September rolled around. While I had looked forward to September because it promised my last two rounds of chemo, I also dreaded it for the same reason. Chemo is hard. Don’t let anyone fool you. It’s exhausting. But we had established a routine and finally felt like we knew what to expect.

My mother-in-law came to help with round 11. We had seen her once or twice since the last round she helped with, but those were “good” times on my “off” weeks when we were celebrating birthdays or such. She didn’t realize how weak I had become or how exhausted I would be, especially when connected to the pump. No one could really know since these things got worse each round.

Thankfully, when my mother-in-law came, she generally brought prepared food for the week to make it easier on me and she planned on staying through the weekend. My father-in-law would come down after work on Friday and spend the weekend with us as well.

Tuesday rolled around. My best friend came to take me to chemo. Bubba cried when he saw her come to the door and he cried when I left with her. Broke my heart.  I knew that I needed to go to chemo and that I needed to do it for Bubba, but it hurt to leave him, not knowing when I would feel well enough to play with him again.

Once again, my friend prayed with me, talked with me, tried to get me to laugh, and just sat (in the dark) with me when I was too sick to do anything else. She help my hair when I vomited, covered me with a blanket when I got cold, carried my “chemo bag” to the car and into the house, and tucked me into bed.

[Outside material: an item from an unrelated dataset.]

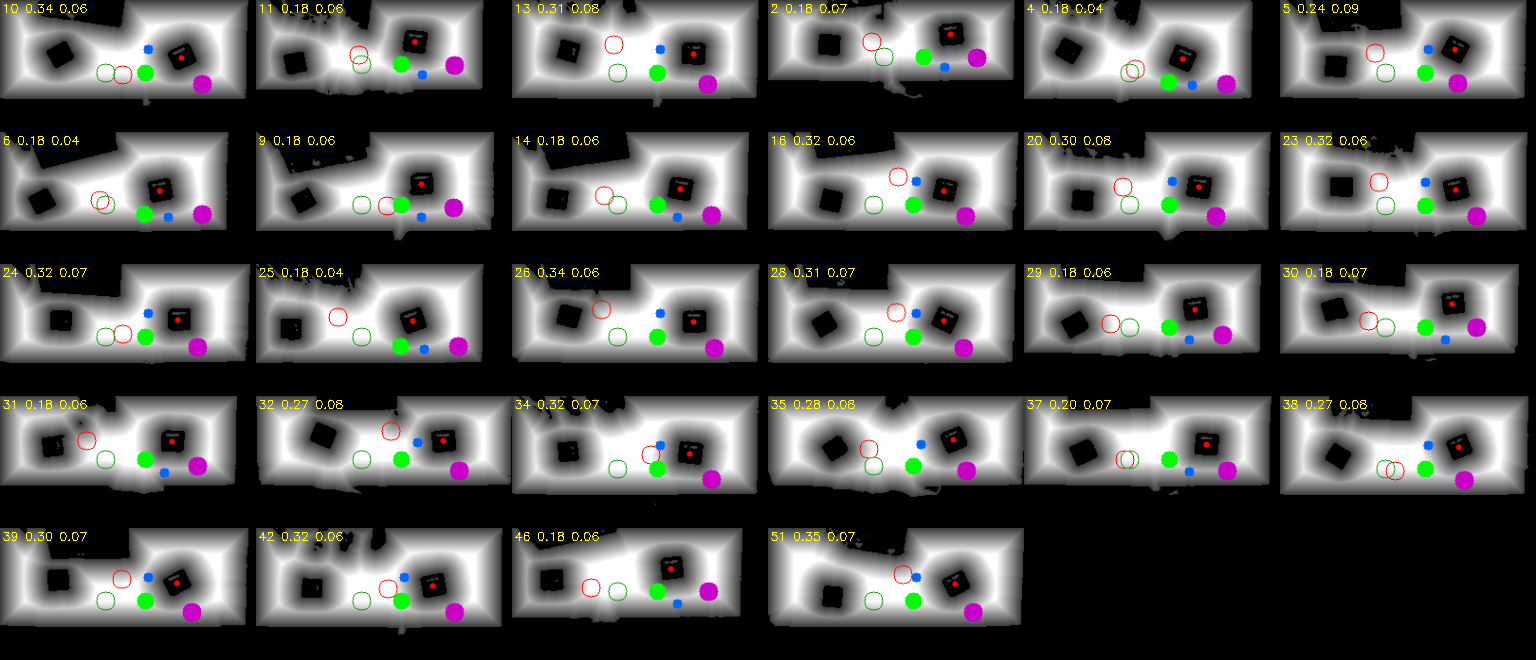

I can’t say that I remember much from Round 11. Most of it was spent sleeping in bed. I remember Hubby stayed home on Thursday to help me in the shower and to take me to get my pump removed. He then put me back to bed and spent the day with his mom and Bubba. Just as I was exhausted from 11 rounds of chemo, so was he. He needed the rest as much as I did.

My “off” week of Round 11 was busy. I had an appointment with the surgeon to schedule my “after chemo” colonoscopy. Assuming that was “clean”, he would also remove my port the day after my scope. Hallelujah!  During my appointment, he commented how well things seemed to be going but how tired I looked. He mentioned my hair had indeed thinned, but that I looked good overall.  He also said that he still couldn’t believe that I actually had cancer.

At my oncologist appointment during my “off” week, we scheduled my “after chemo” PET scan. The oncologist wanted this one to be done at the hospital he mainly worked out of, which was an hour away. He wanted it for the day after round 12 ended. Thankfully the nurses knew that I could never ride an hour in the car nor endure the scan that soon after my pump was disconnected, so they scheduled it for the Monday after I got my pump removed.

I could see the light at the end of the tunnel.  One more round to go!